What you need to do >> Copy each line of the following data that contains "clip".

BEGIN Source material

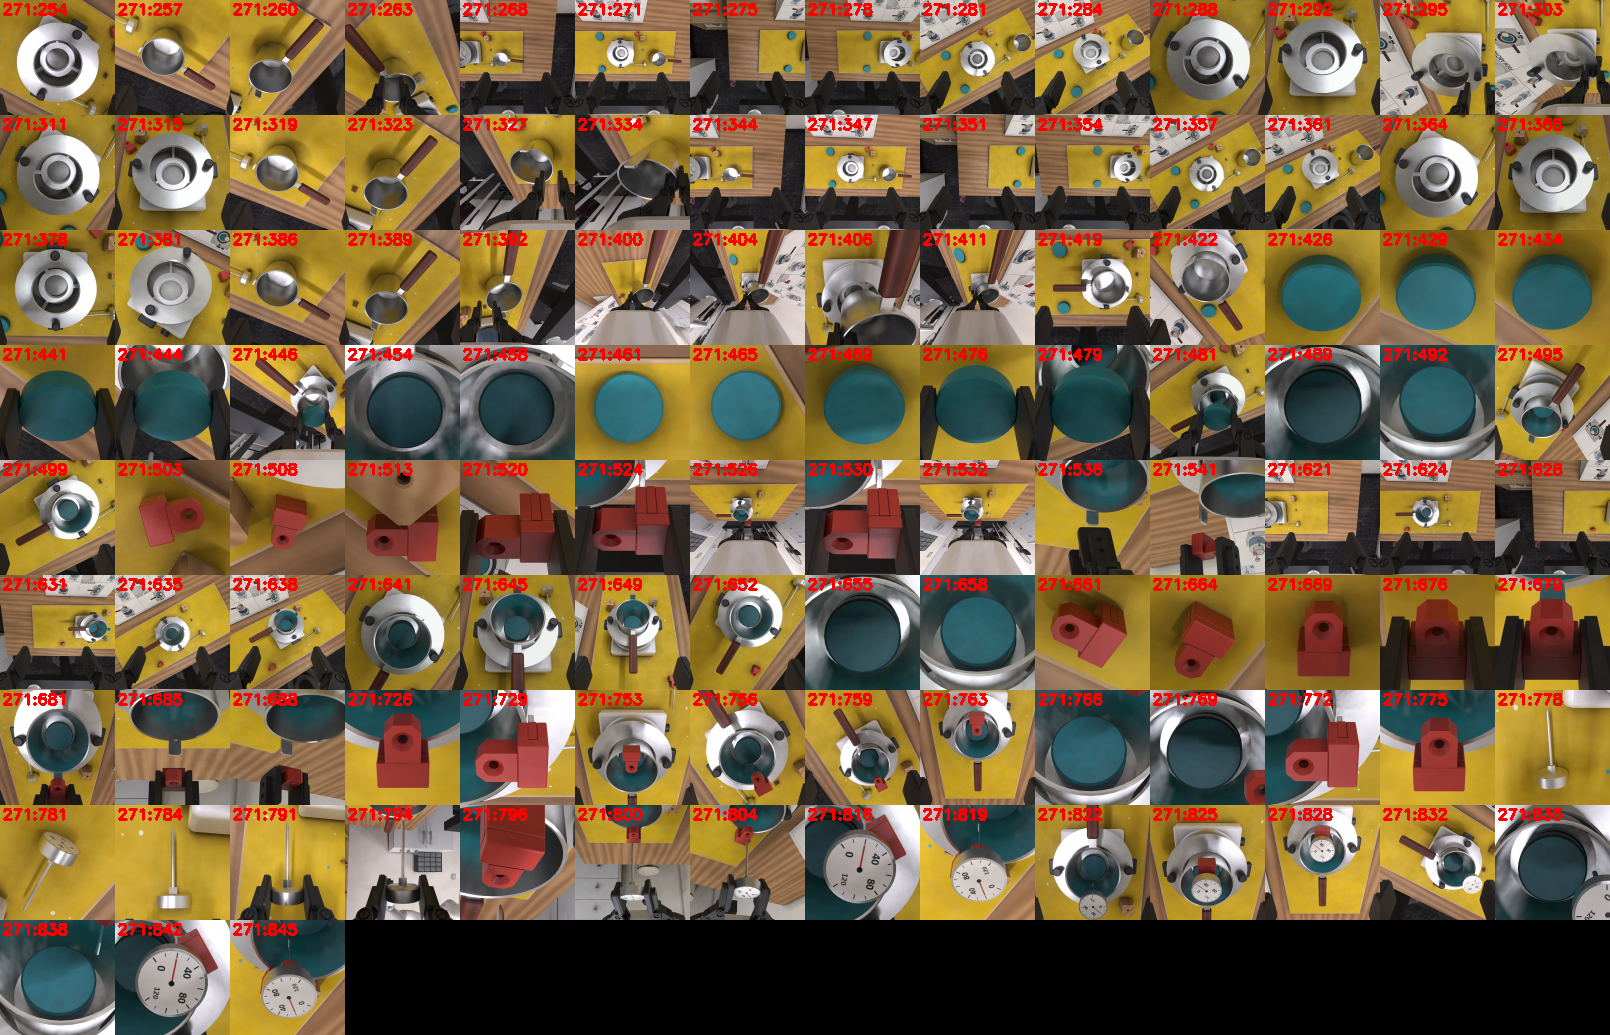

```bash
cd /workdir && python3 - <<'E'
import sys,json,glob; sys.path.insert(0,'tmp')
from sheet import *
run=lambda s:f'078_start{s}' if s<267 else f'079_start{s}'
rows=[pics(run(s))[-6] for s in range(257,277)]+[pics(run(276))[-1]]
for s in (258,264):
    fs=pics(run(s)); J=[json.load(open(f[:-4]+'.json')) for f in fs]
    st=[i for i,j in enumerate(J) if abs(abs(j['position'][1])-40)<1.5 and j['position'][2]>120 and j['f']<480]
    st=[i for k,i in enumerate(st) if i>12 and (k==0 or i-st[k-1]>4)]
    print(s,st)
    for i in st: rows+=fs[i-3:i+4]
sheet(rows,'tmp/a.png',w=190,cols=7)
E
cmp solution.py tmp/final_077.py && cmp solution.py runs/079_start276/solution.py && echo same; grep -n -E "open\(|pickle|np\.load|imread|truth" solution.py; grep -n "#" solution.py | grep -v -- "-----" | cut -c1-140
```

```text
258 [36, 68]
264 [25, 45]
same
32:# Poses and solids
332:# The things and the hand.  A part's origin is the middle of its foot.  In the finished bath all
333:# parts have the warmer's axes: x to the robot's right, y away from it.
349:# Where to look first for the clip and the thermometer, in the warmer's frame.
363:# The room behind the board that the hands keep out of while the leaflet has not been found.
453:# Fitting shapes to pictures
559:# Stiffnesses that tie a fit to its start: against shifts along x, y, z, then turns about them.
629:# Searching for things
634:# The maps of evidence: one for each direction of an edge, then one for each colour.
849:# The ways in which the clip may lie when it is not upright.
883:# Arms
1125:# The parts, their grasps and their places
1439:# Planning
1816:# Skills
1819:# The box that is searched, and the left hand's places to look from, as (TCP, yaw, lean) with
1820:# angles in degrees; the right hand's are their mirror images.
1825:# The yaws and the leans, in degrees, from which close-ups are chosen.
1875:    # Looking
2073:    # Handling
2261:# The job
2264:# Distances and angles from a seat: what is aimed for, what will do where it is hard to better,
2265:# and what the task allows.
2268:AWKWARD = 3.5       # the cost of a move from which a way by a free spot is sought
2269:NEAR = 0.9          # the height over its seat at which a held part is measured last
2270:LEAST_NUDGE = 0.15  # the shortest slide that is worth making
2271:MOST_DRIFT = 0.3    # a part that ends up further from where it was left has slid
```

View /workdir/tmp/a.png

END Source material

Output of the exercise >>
349:# Where to look first for the clip and the thermometer, in the warmer's frame.
849:# The ways in which the clip may lie when it is not upright.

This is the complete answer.